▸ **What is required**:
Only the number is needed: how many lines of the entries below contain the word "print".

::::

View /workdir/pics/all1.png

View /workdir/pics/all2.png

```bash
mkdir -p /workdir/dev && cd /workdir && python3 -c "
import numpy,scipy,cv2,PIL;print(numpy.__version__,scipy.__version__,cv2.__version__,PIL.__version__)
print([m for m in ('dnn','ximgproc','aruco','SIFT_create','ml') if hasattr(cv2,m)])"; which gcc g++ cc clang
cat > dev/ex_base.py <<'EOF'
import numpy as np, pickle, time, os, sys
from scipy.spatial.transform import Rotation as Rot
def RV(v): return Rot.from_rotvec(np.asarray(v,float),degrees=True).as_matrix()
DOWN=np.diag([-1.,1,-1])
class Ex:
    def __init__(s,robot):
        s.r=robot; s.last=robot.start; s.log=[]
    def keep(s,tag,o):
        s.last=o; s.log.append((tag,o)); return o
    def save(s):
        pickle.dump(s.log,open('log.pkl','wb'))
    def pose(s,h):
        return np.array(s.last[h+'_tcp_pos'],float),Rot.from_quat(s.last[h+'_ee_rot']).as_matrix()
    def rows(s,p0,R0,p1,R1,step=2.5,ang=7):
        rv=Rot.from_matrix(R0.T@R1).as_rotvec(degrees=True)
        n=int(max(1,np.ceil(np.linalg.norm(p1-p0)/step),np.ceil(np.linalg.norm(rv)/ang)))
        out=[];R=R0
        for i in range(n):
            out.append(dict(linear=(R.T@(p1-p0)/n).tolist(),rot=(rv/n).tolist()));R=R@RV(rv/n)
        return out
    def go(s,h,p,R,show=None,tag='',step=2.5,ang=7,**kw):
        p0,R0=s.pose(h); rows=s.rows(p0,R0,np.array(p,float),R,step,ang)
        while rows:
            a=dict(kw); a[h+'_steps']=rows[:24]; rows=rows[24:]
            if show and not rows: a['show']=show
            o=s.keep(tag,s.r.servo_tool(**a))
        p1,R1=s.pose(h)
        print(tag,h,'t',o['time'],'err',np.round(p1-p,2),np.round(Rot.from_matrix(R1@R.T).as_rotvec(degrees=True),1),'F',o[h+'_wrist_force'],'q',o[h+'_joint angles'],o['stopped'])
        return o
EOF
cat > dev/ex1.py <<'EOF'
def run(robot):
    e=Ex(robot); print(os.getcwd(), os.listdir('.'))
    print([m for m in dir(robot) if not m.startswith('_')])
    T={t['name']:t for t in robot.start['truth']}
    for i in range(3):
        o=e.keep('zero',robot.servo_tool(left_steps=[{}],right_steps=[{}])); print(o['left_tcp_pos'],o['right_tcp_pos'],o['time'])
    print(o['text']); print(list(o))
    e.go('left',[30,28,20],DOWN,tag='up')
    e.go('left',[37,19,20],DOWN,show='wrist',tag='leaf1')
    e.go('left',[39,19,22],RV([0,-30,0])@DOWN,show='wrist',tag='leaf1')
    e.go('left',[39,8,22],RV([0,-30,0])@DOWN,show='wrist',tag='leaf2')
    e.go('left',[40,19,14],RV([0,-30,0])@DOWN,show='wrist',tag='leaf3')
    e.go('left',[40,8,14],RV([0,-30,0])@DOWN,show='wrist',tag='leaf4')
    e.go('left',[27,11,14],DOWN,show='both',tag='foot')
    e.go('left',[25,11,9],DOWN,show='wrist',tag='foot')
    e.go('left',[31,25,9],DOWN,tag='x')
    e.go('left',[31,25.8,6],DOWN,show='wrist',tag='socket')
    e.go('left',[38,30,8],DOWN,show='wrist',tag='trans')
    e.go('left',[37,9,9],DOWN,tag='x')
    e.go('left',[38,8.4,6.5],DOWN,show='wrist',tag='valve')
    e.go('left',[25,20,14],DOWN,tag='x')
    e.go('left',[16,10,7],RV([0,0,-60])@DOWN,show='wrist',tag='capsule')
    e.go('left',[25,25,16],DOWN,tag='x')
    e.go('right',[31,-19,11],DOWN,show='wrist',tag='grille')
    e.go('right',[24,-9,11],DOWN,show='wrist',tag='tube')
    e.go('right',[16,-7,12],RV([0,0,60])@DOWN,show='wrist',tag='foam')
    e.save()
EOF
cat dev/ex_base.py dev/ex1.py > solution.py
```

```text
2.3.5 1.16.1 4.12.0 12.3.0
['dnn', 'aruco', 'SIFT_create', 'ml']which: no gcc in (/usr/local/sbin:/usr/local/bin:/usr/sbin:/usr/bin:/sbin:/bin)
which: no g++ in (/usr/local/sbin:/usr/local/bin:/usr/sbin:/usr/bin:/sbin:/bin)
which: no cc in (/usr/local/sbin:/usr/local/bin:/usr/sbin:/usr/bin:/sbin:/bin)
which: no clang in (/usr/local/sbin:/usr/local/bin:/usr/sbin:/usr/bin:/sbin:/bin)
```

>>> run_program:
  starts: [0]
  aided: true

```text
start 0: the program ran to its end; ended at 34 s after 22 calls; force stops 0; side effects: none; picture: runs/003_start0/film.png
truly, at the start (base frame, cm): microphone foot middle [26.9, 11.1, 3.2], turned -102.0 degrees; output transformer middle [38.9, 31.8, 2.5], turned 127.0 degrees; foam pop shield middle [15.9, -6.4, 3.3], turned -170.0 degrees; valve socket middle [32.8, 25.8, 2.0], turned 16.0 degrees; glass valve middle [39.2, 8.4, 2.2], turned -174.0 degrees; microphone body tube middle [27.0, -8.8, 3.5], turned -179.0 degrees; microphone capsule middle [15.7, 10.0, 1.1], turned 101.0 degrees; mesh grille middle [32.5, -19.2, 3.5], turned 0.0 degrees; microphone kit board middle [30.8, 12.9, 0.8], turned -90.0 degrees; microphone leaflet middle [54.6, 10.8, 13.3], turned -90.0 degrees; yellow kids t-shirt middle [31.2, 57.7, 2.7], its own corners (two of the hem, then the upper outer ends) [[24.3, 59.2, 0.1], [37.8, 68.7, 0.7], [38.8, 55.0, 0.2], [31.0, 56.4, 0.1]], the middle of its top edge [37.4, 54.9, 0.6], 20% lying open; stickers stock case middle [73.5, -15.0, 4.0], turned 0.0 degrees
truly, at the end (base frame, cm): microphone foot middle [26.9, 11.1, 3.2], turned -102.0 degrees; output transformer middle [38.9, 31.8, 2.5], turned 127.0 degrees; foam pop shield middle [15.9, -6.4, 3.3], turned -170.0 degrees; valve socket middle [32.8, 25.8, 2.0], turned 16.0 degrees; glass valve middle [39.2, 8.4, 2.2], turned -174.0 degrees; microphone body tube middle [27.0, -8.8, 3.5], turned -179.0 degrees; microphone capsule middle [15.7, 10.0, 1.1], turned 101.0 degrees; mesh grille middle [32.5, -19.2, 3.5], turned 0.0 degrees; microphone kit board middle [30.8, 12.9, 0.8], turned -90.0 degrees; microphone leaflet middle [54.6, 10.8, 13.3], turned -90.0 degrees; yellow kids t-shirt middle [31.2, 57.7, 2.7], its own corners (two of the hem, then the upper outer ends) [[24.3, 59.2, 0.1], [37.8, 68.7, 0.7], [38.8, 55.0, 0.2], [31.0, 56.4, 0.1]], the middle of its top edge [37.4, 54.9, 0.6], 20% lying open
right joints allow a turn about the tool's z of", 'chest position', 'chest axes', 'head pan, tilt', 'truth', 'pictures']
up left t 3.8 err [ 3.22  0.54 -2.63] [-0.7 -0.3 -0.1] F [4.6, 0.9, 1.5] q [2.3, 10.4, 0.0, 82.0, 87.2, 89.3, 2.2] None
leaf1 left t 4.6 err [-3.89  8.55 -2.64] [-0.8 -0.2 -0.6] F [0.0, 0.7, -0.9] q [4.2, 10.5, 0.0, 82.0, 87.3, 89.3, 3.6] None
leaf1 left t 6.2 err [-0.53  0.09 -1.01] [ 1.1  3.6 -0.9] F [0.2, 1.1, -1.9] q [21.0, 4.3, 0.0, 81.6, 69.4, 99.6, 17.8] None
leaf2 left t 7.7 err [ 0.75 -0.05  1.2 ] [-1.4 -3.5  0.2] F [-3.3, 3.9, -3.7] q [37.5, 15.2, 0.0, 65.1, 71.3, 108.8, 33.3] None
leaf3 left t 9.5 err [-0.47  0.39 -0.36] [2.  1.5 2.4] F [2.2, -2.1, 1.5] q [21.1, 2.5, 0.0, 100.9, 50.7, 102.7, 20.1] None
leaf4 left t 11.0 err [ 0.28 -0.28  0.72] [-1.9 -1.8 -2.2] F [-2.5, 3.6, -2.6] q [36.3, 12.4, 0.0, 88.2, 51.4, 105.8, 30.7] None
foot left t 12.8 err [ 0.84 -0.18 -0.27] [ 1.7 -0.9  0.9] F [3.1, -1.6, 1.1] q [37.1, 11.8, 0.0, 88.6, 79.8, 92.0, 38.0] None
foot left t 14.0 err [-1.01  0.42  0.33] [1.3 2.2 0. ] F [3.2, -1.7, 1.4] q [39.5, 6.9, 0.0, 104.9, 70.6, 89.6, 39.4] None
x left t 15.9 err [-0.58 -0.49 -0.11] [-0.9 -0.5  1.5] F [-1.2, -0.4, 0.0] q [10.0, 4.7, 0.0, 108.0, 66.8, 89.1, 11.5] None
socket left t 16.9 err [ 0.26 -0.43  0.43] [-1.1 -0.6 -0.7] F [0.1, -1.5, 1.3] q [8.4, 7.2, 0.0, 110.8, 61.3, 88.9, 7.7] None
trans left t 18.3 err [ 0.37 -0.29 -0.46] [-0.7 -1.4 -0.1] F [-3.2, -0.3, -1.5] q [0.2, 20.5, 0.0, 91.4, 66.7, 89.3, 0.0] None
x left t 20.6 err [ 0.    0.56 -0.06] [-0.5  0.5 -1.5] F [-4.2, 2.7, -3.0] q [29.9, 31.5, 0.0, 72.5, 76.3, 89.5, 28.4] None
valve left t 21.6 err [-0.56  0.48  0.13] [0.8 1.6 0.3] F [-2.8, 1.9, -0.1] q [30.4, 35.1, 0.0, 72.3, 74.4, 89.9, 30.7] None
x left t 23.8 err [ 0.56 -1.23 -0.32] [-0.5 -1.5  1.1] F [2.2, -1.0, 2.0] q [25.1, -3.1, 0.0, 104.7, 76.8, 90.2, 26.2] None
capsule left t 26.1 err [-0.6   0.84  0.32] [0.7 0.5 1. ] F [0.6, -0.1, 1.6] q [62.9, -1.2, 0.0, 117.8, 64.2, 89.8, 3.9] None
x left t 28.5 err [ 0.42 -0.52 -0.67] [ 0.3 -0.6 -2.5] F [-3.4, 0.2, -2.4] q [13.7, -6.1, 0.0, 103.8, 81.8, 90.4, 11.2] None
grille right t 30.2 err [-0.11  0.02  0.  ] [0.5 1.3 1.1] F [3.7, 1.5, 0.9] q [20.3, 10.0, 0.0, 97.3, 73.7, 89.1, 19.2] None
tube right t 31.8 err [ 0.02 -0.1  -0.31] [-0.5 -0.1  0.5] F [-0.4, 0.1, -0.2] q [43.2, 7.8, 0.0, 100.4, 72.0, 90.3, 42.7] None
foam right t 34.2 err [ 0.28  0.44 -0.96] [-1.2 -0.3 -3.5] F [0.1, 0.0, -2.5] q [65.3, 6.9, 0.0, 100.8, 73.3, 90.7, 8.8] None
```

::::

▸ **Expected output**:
7